После этих слов мы надолго замолкли. То неожиданное воодушевление, с которым я говорил о математике, вдруг улетучилось, и я сидел возле Рёмера, ощущая тяжесть своего тела, его ненужную величину. Кроме математики, нам не о чем было говорить друг с другом, и мы оба знали это. Внезапно мне показалось, что волнение, с которым я рассказывал о благословенной роли математики в путешествии,— обман. Я сам себя обманывал скромностью, героическим усердием пилота, занимающегося в безднах туманностей теоретическим изучением бесконечности. Я заврался. Что же это было в конце концов?

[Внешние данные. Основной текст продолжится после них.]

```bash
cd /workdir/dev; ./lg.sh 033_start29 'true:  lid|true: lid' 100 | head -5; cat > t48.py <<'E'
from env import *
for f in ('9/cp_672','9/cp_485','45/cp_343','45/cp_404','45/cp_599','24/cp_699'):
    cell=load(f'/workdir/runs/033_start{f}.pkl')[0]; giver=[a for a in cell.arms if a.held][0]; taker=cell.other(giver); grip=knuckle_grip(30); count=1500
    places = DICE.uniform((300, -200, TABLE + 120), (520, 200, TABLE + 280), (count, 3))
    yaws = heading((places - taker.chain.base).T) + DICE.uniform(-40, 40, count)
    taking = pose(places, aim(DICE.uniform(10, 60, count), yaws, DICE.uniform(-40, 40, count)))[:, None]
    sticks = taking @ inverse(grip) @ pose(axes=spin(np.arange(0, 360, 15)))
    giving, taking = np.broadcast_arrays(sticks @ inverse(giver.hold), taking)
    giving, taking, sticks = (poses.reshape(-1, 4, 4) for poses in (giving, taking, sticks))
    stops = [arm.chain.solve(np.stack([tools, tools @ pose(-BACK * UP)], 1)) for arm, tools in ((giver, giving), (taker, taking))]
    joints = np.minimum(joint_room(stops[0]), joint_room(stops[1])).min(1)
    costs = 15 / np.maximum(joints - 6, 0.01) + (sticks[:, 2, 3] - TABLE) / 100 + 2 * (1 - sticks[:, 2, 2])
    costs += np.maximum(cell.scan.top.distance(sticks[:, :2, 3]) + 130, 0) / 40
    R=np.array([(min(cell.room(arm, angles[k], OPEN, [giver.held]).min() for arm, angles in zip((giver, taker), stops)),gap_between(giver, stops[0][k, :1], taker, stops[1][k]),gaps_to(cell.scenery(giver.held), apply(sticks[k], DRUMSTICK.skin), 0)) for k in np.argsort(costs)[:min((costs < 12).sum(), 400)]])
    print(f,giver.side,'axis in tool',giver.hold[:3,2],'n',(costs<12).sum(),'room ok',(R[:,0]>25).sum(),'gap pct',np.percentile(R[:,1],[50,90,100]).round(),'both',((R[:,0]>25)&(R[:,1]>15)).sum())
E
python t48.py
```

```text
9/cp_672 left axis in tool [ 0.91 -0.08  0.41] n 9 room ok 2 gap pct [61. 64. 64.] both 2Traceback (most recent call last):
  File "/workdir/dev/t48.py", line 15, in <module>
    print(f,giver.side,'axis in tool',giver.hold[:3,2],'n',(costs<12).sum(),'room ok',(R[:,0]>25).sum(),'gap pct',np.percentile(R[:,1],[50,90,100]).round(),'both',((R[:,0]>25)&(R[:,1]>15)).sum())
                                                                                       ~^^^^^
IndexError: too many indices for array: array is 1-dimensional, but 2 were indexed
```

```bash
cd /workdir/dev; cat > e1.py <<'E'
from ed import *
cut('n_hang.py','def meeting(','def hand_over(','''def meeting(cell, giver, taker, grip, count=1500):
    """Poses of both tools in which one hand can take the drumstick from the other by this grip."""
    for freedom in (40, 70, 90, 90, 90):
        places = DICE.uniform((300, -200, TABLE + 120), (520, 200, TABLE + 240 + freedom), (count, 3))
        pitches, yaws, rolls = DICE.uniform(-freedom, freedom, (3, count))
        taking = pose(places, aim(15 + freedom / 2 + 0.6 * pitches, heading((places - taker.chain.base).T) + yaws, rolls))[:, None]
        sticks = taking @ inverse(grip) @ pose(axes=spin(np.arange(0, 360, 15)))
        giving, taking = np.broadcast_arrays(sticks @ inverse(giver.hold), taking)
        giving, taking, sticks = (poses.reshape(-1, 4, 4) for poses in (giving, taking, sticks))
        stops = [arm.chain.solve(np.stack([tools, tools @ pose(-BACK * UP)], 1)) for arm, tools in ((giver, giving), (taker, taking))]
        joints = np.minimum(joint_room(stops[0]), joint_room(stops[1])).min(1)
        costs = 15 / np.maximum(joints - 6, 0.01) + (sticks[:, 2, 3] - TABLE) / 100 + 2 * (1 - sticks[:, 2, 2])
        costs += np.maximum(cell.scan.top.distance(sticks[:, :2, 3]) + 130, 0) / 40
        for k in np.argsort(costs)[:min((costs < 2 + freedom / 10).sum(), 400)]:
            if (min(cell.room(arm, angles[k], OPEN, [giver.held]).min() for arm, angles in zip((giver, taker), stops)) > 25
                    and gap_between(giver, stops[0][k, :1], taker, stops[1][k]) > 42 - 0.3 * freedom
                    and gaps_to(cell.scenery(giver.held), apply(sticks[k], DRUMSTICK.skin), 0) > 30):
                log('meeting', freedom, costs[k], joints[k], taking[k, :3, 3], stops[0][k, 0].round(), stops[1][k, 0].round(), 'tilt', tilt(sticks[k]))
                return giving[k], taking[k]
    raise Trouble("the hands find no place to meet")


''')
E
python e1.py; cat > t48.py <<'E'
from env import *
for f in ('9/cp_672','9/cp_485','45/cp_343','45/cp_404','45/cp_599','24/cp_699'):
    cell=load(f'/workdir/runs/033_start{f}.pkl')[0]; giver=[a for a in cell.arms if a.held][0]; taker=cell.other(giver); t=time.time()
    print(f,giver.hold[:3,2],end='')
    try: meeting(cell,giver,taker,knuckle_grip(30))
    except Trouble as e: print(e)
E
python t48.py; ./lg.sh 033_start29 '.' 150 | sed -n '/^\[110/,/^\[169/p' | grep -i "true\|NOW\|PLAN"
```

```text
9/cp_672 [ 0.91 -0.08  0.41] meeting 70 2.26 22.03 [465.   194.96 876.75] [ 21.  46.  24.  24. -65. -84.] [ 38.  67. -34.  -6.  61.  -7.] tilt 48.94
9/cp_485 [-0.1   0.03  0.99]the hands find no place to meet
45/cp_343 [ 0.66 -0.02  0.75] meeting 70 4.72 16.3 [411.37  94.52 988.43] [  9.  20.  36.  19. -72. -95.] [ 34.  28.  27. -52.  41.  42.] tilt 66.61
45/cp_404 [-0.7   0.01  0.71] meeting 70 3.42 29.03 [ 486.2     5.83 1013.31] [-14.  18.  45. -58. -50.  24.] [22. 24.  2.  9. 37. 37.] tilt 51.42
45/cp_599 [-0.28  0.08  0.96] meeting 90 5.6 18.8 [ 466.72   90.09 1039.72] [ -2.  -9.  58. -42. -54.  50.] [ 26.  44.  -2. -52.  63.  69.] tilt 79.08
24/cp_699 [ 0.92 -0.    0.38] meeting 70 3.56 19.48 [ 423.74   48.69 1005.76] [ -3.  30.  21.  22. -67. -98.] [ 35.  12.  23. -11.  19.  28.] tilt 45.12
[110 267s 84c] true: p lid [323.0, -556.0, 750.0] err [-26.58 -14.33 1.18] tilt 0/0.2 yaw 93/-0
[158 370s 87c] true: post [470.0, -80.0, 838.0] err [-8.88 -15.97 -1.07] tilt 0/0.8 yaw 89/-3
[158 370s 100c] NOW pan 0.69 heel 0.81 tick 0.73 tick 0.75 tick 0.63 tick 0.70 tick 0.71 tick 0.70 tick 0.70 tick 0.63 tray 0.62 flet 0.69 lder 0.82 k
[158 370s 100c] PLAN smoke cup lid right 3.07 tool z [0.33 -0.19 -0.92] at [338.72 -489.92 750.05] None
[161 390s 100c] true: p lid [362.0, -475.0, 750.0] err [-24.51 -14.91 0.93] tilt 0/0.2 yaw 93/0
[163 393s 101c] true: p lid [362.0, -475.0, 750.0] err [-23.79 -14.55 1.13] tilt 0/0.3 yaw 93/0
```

Разве потерпевший крушение, месяцами блуждавший в море и подсчитывавший, чтобы не сойти с ума, в тысячный раз число древесных волокон, из которых состоял его плот, мог чем-то хвалиться, очутившись на суше? Чем? Тем, что у него хватило стойкости, чтобы спастись. Ну и что? Кого это касалось? Кого касалось, чем я эти десять лет набивал свою несчастную голову и почему это важнее того, чем я набивал себе кишки? Хватит разыгрывать из себя сдержанного героя, подумал я. Я смогу себе это позволить, когда буду выглядеть, как Рёмер. Надо думать о будущем.
— Помогите мне встать,— прошептал Рёмер.